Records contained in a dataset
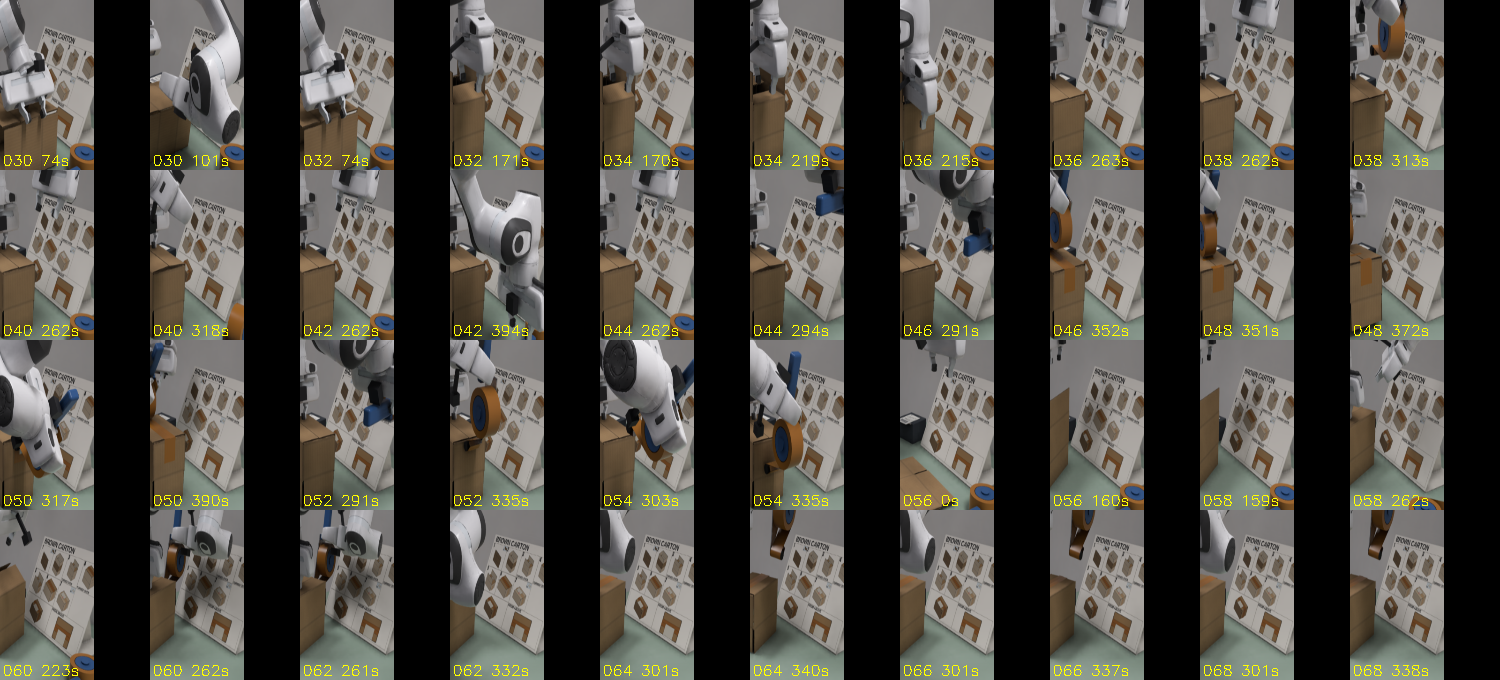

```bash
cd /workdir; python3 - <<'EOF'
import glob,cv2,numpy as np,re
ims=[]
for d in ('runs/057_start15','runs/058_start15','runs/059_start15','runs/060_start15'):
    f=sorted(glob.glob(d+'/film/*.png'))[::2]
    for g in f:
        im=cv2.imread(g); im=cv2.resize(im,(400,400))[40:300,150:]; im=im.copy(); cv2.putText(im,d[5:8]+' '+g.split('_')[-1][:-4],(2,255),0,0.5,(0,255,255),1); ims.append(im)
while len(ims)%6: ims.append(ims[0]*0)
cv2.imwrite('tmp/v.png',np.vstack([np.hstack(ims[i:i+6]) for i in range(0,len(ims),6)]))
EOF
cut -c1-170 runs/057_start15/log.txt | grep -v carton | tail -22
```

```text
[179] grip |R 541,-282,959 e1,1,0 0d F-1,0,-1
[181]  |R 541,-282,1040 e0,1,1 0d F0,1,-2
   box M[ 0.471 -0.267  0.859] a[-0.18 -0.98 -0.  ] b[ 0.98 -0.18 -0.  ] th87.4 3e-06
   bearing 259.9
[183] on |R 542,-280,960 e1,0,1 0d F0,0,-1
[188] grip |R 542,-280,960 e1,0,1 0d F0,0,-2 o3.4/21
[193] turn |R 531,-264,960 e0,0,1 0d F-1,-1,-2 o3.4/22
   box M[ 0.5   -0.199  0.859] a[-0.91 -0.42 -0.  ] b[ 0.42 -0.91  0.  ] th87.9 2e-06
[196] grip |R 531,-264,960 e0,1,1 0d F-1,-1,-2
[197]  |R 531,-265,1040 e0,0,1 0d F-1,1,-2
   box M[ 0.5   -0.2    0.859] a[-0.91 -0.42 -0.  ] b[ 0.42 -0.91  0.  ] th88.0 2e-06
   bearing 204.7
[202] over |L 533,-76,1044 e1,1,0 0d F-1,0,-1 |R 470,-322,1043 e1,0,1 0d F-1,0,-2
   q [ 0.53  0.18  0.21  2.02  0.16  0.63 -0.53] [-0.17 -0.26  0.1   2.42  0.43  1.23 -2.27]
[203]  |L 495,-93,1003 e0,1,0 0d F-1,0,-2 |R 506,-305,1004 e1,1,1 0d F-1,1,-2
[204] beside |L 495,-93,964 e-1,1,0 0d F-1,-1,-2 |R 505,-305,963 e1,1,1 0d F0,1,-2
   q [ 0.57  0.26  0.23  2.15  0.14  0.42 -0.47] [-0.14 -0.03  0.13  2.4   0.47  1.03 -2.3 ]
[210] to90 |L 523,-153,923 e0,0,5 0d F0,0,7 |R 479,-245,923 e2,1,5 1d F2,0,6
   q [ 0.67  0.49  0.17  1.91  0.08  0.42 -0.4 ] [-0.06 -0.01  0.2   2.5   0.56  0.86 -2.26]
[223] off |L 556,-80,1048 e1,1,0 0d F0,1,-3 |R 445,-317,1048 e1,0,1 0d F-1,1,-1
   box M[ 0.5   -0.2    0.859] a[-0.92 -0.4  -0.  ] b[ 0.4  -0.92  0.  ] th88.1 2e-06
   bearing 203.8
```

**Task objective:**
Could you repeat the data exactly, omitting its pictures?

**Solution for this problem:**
```bash
cd /workdir; python3 - <<'EOF'
import glob,cv2,numpy as np,re
ims=[]
for d in ('runs/057_start15','runs/058_start15','runs/059_start15','runs/060_start15'):
    f=sorted(glob.glob(d+'/film/*.png'))[::2]
    for g in f:
        im=cv2.imread(g); im=cv2.resize(im,(400,400))[40:300,150:]; im=im.copy(); cv2.putText(im,d[5:8]+' '+g.split('_')[-1][:-4],(2,255),0,0.5,(0,255,255),1); ims.append(im)
while len(ims)%6: ims.append(ims[0]*0)
cv2.imwrite('tmp/v.png',np.vstack([np.hstack(ims[i:i+6]) for i in range(0,len(ims),6)]))
EOF
cut -c1-170 runs/057_start15/log.txt | grep -v carton | tail -22
```

```text
[179] grip |R 541,-282,959 e1,1,0 0d F-1,0,-1
[181]  |R 541,-282,1040 e0,1,1 0d F0,1,-2
   box M[ 0.471 -0.267  0.859] a[-0.18 -0.98 -0.  ] b[ 0.98 -0.18 -0.  ] th87.4 3e-06
   bearing 259.9
[183] on |R 542,-280,960 e1,0,1 0d F0,0,-1
[188] grip |R 542,-280,960 e1,0,1 0d F0,0,-2 o3.4/21
[193] turn |R 531,-264,960 e0,0,1 0d F-1,-1,-2 o3.4/22
   box M[ 0.5   -0.199  0.859] a[-0.91 -0.42 -0.  ] b[ 0.42 -0.91  0.  ] th87.9 2e-06
[196] grip |R 531,-264,960 e0,1,1 0d F-1,-1,-2
[197]  |R 531,-265,1040 e0,0,1 0d F-1,1,-2
   box M[ 0.5   -0.2    0.859] a[-0.91 -0.42 -0.  ] b[ 0.42 -0.91  0.  ] th88.0 2e-06
   bearing 204.7
[202] over |L 533,-76,1044 e1,1,0 0d F-1,0,-1 |R 470,-322,1043 e1,0,1 0d F-1,0,-2
   q [ 0.53  0.18  0.21  2.02  0.16  0.63 -0.53] [-0.17 -0.26  0.1   2.42  0.43  1.23 -2.27]
[203]  |L 495,-93,1003 e0,1,0 0d F-1,0,-2 |R 506,-305,1004 e1,1,1 0d F-1,1,-2
[204] beside |L 495,-93,964 e-1,1,0 0d F-1,-1,-2 |R 505,-305,963 e1,1,1 0d F0,1,-2
   q [ 0.57  0.26  0.23  2.15  0.14  0.42 -0.47] [-0.14 -0.03  0.13  2.4   0.47  1.03 -2.3 ]
[210] to90 |L 523,-153,923 e0,0,5 0d F0,0,7 |R 479,-245,923 e2,1,5 1d F2,0,6
   q [ 0.67  0.49  0.17  1.91  0.08  0.42 -0.4 ] [-0.06 -0.01  0.2   2.5   0.56  0.86 -2.26]
[223] off |L 556,-80,1048 e1,1,0 0d F0,1,-3 |R 445,-317,1048 e1,0,1 0d F-1,1,-1
   box M[ 0.5   -0.2    0.859] a[-0.92 -0.4  -0.  ] b[ 0.4  -0.92  0.  ] th88.1 2e-06
   bearing 203.8
```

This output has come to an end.